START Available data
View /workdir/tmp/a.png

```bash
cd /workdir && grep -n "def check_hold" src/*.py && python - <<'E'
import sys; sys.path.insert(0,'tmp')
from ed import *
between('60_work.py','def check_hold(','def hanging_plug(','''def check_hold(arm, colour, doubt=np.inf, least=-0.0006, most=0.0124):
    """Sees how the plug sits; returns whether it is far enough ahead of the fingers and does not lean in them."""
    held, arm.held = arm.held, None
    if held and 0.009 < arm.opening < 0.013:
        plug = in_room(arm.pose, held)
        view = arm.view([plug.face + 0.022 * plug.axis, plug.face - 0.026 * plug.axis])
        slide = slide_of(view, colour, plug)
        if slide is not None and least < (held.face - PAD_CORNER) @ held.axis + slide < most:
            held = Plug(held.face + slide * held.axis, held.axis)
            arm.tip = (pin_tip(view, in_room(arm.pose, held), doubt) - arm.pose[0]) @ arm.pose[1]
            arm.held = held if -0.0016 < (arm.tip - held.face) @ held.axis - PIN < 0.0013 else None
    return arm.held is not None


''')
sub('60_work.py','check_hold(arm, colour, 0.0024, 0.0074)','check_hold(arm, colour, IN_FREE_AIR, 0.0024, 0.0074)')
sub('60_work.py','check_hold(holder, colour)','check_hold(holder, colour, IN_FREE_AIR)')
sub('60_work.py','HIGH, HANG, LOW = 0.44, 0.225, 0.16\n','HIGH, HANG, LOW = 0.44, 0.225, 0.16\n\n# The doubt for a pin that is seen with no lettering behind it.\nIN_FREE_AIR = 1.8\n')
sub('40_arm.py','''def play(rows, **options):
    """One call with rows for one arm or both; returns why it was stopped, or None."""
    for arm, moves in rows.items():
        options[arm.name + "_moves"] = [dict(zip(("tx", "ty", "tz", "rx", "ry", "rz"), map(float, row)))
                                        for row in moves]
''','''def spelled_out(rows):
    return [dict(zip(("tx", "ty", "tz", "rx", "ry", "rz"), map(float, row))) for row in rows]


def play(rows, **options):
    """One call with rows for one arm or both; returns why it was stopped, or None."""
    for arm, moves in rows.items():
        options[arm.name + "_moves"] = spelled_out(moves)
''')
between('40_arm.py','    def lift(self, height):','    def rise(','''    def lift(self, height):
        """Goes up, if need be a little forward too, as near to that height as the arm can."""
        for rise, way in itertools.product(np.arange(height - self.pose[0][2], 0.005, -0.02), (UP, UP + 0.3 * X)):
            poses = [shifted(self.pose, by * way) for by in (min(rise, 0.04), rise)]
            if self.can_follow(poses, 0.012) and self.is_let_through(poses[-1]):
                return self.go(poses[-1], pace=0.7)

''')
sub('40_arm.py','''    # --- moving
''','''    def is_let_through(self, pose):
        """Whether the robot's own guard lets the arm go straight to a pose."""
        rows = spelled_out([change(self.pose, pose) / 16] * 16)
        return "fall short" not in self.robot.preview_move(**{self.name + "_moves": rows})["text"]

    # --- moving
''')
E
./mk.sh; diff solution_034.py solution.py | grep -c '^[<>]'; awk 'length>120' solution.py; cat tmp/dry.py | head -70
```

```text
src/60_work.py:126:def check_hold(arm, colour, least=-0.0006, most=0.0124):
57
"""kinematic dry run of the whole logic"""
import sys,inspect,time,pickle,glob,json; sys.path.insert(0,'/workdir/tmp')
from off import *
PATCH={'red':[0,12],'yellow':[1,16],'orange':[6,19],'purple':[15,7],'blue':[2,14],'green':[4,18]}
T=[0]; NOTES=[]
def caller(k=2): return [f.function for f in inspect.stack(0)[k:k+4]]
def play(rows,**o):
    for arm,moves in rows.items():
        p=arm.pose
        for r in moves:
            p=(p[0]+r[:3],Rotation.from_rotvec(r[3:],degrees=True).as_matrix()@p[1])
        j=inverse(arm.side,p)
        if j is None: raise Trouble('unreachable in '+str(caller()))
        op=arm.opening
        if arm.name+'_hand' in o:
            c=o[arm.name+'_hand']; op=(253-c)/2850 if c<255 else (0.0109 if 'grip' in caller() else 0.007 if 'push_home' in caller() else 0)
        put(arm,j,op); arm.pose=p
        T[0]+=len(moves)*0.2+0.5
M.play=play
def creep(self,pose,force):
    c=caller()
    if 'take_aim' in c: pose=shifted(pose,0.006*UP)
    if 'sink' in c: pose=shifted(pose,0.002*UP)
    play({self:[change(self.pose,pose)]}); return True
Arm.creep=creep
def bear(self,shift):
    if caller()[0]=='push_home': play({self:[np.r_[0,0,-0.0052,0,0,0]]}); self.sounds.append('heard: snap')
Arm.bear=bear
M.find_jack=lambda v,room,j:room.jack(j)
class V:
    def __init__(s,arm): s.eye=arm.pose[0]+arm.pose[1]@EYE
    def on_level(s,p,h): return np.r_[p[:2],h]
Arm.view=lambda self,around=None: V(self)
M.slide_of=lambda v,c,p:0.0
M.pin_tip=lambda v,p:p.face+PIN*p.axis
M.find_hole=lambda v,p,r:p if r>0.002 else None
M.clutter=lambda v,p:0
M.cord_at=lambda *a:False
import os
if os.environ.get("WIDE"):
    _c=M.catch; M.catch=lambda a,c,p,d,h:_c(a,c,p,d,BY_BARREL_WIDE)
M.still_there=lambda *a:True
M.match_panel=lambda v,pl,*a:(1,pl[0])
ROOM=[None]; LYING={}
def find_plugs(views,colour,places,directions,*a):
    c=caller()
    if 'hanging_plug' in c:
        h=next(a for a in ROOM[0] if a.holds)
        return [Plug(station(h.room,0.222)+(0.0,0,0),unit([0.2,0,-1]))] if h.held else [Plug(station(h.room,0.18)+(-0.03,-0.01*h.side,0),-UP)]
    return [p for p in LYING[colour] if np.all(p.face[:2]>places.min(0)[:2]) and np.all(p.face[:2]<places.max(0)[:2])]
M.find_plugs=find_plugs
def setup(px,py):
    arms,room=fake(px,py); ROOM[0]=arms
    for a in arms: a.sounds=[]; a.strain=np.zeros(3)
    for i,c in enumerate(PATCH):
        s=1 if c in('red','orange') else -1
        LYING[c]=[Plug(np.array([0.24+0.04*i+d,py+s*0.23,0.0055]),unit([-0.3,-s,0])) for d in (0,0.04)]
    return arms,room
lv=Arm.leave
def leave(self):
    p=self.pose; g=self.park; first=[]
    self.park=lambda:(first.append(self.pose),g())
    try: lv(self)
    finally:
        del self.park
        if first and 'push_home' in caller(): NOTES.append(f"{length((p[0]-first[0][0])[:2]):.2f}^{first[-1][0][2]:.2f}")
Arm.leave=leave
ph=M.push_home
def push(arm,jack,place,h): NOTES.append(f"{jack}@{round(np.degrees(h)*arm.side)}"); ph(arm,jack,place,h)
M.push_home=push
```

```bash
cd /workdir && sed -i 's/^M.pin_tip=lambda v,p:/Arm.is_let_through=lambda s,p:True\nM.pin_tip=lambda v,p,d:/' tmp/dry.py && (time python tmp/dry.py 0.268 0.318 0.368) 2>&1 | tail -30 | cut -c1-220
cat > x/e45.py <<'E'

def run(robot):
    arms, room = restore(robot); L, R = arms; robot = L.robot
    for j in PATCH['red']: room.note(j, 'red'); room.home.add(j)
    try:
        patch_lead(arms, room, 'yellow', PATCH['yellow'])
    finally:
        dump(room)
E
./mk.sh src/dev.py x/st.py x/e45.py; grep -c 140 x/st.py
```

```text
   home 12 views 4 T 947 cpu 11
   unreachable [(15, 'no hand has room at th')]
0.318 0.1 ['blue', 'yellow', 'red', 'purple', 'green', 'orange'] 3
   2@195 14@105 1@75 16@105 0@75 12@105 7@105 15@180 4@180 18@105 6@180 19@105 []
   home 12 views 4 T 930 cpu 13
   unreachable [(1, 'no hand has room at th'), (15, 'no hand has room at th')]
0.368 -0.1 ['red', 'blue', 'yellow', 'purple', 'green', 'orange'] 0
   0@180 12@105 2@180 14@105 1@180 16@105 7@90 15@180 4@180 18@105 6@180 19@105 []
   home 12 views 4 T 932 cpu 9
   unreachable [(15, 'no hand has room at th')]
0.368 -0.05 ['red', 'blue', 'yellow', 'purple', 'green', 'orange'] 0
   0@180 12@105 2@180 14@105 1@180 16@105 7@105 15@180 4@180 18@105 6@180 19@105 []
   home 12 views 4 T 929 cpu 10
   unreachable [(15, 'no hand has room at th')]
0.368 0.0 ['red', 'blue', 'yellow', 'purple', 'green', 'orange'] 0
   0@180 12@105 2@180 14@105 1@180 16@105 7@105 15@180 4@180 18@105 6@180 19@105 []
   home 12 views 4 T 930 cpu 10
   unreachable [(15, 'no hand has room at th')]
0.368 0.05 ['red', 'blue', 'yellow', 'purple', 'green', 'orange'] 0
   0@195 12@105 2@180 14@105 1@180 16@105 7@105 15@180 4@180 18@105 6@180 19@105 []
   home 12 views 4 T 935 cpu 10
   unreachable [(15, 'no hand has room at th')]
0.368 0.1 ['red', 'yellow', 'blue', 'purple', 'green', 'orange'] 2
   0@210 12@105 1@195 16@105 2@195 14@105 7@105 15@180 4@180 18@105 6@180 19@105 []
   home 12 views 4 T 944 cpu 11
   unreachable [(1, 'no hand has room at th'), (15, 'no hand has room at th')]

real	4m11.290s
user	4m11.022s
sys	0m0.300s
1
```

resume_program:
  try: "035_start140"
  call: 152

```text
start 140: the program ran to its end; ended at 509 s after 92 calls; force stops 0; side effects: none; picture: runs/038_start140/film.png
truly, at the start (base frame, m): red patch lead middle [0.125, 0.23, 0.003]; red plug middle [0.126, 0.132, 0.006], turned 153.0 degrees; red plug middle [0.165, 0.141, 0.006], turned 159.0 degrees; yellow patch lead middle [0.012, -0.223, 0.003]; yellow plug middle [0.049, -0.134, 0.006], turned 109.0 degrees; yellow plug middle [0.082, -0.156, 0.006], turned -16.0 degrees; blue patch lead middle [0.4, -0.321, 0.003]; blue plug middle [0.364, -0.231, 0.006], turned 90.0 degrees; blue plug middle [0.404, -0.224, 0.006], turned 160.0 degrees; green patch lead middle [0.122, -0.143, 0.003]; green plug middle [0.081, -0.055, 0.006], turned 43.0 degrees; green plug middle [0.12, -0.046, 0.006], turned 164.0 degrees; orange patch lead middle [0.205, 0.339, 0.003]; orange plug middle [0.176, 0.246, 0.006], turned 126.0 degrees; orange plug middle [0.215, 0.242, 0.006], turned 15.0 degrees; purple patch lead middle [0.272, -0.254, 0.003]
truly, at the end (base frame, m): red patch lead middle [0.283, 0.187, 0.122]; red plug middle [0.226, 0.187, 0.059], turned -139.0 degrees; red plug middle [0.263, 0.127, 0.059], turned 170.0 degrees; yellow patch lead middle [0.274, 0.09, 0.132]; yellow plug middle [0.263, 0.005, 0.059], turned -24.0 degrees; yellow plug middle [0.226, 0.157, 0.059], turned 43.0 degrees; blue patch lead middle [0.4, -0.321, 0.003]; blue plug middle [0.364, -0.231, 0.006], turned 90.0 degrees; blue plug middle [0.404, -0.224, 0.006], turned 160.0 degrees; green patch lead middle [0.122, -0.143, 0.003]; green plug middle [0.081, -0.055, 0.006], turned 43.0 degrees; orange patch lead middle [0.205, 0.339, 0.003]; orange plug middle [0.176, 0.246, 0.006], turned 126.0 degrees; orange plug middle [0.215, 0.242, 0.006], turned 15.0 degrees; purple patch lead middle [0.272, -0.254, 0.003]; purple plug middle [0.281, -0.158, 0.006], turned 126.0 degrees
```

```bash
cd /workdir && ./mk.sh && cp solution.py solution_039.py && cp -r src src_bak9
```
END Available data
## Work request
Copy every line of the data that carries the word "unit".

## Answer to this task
        return [Plug(station(h.room,0.222)+(0.0,0,0),unit([0.2,0,-1]))] if h.held else [Plug(station(h.room,0.18)+(-0.03,-0.01*h.side,0),-UP)]
        LYING[c]=[Plug(np.array([0.24+0.04*i+d,py+s*0.23,0.0055]),unit([-0.3,-s,0])) for d in (0,0.04)]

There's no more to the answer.